I personally quite like the simple, matte black aesthetics, and the weight difference, when offset by the Juliana Quincy demo bike equipped with Zipp’s 3ZERO MOTO carbon wheels, is indiscernible.
On the road I did find myself spinning out and missing that 10T low gear. And the shifting, especially whilst riding uphill and out of the saddle, did feel less crisp and more jarring than my go-to Force AXS groupset.
Still, the shifting is quick enough and reliable. If you want electronic shifting without making a huge investment, Apex AXS is where it’s at. For me, the fact that you can gradually upgrade to a lighter crankset or cassette is a big sales point. And what excited me most about this entry level electronic groupset is what it’ll do to the cost of complete bikes.
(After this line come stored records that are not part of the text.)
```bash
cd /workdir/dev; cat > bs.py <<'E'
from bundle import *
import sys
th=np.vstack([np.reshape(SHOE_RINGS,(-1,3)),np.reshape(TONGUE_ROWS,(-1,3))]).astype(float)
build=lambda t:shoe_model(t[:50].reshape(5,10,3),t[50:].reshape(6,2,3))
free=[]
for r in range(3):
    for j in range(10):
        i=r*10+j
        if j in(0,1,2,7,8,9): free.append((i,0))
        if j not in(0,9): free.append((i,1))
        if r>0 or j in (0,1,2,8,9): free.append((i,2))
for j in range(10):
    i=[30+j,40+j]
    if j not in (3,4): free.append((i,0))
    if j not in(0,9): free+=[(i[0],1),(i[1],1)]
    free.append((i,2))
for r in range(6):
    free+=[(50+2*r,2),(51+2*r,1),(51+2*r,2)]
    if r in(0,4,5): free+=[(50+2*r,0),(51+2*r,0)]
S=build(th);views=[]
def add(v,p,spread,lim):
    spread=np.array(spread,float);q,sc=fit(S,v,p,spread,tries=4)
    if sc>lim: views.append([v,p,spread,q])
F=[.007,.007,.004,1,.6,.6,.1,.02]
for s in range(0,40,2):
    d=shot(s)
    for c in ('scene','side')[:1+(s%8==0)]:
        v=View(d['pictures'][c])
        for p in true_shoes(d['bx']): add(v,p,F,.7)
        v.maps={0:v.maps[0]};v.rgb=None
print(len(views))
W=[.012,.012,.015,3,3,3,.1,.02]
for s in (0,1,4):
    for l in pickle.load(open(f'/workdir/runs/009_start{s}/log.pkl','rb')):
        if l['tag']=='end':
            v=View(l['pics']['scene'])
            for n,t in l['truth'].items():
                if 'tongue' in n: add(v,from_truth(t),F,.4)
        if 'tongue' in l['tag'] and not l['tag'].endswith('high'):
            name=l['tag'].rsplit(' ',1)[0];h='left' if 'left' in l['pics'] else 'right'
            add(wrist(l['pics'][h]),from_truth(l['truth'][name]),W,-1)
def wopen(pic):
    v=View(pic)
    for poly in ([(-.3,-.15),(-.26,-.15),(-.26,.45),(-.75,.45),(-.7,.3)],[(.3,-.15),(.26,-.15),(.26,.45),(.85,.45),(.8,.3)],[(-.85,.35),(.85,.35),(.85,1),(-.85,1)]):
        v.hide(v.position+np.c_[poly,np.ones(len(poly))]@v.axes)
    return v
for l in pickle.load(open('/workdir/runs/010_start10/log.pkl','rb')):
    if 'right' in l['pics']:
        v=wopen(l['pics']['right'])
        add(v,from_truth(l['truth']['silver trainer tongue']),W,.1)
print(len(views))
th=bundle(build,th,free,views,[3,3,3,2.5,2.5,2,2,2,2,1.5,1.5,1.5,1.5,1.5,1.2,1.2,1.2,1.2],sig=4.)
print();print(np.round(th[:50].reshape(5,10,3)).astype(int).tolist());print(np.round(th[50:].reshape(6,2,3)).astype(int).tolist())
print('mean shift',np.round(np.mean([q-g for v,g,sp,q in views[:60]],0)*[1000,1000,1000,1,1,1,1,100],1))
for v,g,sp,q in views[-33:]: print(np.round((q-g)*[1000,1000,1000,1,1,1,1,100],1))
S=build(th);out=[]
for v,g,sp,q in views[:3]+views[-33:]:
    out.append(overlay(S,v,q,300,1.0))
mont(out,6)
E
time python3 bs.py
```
I know of some brands already that will spec their full-carbon, race-capable bikes with this SRAM Apex AXS groupset for around $3K. In a market that’s been promoting bikes for as much as $14,000, this is a welcomed counterpoint.
It remains to be seen what the Apex level offering will do to its Rival or even Force siblings, but if you’re new to electronic shifting or looking for a capable gravel bike, Apex AXS is well worth your consideration.